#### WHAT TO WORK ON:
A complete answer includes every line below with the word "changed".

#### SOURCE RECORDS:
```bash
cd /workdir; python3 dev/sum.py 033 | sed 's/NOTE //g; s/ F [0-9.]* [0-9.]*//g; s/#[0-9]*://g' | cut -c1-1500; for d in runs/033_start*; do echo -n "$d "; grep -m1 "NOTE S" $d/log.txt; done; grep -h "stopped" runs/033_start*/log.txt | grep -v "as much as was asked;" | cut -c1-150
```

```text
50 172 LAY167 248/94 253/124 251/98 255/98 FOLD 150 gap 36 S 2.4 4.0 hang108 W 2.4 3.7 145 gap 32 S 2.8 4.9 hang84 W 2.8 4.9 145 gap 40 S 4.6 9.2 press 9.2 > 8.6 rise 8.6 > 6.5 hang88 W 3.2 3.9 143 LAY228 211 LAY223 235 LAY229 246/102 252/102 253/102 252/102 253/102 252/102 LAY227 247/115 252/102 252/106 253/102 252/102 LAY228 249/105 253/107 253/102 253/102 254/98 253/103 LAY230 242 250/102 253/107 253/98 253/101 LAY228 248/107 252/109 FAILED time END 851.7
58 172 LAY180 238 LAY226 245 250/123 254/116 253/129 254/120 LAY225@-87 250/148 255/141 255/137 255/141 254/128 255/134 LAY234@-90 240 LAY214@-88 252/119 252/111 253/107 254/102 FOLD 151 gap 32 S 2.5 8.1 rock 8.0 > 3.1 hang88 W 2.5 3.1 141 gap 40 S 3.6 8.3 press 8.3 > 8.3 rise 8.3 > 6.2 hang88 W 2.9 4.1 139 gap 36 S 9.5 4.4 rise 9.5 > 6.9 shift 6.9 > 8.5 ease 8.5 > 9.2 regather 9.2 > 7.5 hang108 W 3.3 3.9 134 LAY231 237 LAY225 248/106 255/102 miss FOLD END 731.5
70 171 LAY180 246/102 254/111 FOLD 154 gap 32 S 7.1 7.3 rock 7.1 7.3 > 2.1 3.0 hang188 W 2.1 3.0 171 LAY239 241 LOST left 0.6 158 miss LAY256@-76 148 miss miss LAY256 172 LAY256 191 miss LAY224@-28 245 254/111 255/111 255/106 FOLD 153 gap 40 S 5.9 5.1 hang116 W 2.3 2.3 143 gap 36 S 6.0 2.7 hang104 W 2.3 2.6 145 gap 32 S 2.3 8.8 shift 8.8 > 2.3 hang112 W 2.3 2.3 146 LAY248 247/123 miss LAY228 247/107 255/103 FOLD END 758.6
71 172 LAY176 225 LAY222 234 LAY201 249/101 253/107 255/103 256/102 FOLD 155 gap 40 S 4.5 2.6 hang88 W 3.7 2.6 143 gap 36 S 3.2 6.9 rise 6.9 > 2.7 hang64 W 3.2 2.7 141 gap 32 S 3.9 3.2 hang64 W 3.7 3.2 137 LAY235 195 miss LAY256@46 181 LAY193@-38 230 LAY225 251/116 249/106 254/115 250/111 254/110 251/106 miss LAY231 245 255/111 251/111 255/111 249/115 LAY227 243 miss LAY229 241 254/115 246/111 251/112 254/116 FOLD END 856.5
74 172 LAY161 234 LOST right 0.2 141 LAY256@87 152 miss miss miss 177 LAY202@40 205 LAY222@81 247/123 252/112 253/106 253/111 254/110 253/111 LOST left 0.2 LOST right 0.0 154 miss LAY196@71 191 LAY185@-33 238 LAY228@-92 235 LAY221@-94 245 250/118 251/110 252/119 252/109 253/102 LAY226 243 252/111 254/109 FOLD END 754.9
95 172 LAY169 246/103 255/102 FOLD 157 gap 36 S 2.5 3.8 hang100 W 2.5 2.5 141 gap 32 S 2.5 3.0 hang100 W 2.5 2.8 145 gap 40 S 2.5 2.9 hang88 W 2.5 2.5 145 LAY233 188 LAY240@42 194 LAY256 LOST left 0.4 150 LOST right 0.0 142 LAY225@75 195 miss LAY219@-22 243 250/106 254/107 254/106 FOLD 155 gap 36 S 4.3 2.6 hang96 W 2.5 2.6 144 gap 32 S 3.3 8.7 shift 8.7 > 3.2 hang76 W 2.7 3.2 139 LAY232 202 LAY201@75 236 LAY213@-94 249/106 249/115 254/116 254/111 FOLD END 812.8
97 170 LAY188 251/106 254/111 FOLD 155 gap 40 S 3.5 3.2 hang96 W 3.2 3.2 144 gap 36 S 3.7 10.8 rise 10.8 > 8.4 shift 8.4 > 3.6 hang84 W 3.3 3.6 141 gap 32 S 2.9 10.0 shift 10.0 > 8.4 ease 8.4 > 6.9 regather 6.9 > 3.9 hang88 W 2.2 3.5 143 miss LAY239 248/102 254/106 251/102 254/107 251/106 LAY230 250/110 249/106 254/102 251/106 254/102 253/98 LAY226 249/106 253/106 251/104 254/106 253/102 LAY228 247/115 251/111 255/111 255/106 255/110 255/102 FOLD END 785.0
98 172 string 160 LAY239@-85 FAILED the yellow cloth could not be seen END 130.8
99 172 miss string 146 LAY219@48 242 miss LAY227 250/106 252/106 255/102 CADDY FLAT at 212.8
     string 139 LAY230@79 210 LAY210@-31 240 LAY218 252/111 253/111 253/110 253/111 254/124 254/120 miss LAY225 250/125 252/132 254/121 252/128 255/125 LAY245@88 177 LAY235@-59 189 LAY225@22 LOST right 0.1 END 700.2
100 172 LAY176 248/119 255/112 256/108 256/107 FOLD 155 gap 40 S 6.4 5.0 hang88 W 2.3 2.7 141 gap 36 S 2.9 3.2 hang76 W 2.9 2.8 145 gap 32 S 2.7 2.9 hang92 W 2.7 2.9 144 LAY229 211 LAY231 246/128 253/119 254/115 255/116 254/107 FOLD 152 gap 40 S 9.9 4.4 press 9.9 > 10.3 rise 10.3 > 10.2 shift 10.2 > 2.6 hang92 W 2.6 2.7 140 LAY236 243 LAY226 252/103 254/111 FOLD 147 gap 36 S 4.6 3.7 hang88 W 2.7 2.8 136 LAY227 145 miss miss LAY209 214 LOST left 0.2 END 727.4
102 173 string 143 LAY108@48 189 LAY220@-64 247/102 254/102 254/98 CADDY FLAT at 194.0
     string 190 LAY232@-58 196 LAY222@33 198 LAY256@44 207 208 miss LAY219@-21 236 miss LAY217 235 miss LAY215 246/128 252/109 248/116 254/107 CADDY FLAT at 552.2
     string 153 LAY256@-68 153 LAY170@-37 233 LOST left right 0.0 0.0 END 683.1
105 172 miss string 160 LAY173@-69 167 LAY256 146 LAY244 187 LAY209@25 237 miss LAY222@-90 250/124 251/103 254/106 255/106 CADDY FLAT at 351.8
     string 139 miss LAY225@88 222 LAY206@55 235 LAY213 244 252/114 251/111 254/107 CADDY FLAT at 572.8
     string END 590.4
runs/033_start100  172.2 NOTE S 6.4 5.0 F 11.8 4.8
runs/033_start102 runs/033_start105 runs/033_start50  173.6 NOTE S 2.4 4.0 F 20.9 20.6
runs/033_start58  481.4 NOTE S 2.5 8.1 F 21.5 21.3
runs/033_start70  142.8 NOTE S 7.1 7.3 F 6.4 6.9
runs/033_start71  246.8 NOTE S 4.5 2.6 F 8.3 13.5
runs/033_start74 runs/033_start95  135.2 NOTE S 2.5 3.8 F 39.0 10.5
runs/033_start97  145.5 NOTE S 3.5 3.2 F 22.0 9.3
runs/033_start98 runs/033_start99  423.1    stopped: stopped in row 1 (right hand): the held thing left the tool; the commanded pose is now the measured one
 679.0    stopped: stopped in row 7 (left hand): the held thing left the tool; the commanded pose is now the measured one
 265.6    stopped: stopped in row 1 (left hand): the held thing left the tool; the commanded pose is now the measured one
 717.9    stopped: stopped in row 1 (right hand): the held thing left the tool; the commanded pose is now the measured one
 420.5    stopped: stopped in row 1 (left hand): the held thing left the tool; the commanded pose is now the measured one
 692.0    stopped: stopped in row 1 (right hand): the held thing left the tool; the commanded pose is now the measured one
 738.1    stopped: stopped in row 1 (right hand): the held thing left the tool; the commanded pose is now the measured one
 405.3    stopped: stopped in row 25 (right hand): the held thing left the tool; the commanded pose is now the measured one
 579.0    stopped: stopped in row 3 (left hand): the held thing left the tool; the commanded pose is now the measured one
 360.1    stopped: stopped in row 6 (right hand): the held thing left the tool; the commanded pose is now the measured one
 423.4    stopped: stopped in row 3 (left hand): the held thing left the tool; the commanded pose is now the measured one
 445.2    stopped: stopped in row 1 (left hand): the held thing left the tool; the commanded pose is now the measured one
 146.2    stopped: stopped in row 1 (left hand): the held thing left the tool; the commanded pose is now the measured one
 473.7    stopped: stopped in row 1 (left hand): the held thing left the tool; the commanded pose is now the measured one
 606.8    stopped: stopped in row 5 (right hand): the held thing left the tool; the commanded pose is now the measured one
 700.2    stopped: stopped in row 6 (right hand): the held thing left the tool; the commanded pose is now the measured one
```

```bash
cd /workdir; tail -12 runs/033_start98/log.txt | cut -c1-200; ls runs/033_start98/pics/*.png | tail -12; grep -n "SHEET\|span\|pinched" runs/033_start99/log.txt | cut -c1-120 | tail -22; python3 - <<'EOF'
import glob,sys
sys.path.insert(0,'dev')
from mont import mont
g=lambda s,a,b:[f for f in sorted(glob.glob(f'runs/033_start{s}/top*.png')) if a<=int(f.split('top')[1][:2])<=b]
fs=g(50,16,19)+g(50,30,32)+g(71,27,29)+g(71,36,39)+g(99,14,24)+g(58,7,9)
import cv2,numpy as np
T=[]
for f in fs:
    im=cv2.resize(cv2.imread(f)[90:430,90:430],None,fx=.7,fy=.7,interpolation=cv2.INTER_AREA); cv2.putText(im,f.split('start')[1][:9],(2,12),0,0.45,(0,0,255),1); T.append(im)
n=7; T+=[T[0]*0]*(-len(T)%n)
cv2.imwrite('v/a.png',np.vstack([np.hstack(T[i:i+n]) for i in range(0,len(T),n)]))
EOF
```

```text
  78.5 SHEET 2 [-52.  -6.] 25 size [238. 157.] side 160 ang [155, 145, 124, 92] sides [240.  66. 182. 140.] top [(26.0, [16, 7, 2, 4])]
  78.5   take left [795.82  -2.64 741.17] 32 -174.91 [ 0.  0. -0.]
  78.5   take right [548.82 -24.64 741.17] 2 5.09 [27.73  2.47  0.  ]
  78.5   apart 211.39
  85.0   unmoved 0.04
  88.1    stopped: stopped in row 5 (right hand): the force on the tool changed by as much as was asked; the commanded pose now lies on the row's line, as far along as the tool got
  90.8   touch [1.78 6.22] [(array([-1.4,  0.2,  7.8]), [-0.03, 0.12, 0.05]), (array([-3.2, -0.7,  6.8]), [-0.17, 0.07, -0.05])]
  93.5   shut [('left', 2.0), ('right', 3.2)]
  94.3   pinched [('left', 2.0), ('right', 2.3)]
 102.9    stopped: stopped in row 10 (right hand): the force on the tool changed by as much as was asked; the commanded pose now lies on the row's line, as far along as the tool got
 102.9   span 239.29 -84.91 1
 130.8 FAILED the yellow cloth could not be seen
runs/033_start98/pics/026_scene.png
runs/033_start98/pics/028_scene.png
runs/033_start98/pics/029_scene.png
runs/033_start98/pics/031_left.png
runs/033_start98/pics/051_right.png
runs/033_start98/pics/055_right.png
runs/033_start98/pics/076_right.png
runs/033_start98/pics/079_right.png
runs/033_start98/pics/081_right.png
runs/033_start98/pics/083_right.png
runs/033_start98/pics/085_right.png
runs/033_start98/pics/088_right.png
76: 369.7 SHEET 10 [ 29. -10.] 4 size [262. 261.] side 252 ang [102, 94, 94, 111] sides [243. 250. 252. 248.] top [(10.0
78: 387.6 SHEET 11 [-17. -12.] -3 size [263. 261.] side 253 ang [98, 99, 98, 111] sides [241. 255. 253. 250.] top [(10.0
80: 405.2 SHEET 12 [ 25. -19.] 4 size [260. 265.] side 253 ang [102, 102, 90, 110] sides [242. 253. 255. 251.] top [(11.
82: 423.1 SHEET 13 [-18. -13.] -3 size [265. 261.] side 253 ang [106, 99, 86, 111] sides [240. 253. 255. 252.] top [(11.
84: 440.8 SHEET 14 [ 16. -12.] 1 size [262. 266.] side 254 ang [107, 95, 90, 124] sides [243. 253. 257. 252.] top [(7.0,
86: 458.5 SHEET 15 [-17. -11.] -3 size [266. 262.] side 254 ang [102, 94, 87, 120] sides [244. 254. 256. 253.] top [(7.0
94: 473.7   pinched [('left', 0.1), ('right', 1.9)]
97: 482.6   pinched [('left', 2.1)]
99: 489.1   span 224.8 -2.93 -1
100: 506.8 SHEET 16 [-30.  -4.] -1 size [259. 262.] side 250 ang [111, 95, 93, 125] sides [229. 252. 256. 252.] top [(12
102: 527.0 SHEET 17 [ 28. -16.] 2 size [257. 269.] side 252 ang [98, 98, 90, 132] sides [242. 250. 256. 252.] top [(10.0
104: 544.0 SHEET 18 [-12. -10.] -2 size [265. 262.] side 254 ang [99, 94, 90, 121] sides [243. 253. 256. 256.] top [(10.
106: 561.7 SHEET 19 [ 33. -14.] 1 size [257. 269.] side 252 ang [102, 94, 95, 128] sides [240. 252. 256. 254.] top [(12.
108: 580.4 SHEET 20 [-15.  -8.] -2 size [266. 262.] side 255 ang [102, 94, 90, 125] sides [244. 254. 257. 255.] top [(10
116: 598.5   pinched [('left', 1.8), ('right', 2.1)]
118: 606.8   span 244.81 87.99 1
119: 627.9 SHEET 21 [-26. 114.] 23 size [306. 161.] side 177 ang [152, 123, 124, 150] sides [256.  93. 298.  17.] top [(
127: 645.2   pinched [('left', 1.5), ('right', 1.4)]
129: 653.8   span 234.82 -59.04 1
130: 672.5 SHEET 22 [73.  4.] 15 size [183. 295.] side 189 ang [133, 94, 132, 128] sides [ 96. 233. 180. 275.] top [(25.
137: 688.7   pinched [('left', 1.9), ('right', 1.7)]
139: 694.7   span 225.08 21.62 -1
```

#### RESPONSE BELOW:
  88.1    stopped: stopped in row 5 (right hand): the force on the tool changed by as much as was asked; the commanded pose now lies on the row's line, as far along as the tool got
 102.9    stopped: stopped in row 10 (right hand): the force on the tool changed by as much as was asked; the commanded pose now lies on the row's line, as far along as the tool got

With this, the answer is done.